|The cost of funds index continued its ascension. At the same time, a gauge for long-term mortgage rates plunged.
COFI was 3.125% in October, the Federal Home Loan Bank of San Francisco reported today.
The index rose from 2.769% in September but was still lower than 4.233% in October 2007.
Last month marked the second consecutive month COFI has increased following 13 consecutive months of decline.
The index is calculated based on the interest expense of 11th District banks that are members of the FHLB San Francisco and headquartered in Arizona, California or Nevada. During October, average total funds used in COFI's calculation were $96.1 billion -- tumbling from $105.4 billion in September and likely reflecting the failure of Washington Mutual Bank.
COFI is used as an index on adjustable-rate mortgages. Another index, the London Interbank Offered Rate, was 2.62% on Wednesday, according to Bankrate.com. A month earlier, LIBOR stood at 3.48%.

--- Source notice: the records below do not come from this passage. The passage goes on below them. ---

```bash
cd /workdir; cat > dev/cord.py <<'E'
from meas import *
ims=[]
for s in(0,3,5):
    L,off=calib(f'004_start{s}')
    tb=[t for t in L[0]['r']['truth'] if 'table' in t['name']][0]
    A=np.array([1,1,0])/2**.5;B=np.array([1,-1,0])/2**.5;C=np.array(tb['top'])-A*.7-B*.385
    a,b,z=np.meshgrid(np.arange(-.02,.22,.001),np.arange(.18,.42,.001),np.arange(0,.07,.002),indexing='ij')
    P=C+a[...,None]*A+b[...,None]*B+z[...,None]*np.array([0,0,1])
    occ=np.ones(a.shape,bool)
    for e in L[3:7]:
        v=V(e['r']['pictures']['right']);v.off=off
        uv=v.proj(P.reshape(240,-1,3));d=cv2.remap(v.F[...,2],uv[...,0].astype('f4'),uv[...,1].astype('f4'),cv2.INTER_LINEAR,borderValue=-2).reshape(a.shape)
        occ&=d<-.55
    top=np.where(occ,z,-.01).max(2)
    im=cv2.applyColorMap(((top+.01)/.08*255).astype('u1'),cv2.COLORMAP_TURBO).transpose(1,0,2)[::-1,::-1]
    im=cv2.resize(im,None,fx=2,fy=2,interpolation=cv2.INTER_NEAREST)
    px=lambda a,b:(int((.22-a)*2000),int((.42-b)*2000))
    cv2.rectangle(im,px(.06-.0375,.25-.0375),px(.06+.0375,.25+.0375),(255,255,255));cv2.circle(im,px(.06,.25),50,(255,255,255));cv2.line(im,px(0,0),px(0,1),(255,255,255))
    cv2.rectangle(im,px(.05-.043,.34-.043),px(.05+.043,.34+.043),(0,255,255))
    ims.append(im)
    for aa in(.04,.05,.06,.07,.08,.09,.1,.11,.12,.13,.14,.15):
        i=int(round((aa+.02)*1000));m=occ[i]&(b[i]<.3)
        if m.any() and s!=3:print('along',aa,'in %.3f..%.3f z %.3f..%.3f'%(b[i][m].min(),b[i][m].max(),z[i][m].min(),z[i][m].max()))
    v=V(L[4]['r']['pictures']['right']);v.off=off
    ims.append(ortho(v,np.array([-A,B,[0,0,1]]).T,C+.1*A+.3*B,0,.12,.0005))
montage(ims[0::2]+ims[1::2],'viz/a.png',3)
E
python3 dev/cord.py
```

The one-year Treasury yield, which is often used as an ARM index, was 0.90% today, according to data published by the U.S. Department of the Treasury. At the end of October, the one-year Treasury yield stood at 1.34%.
ARMs accounted for 3.0% of applications tracked by the Mortgage Bankers Association for the week ended Nov. 21.
While COFI moved higher, the 10-year Treasury yield -- which is closely tracked by fixed mortgage rates -- tumbled to 2.93% today, according to data reported by the Wall Street Journal. The 10-year yield stood at around 3.91% on Oct. 30.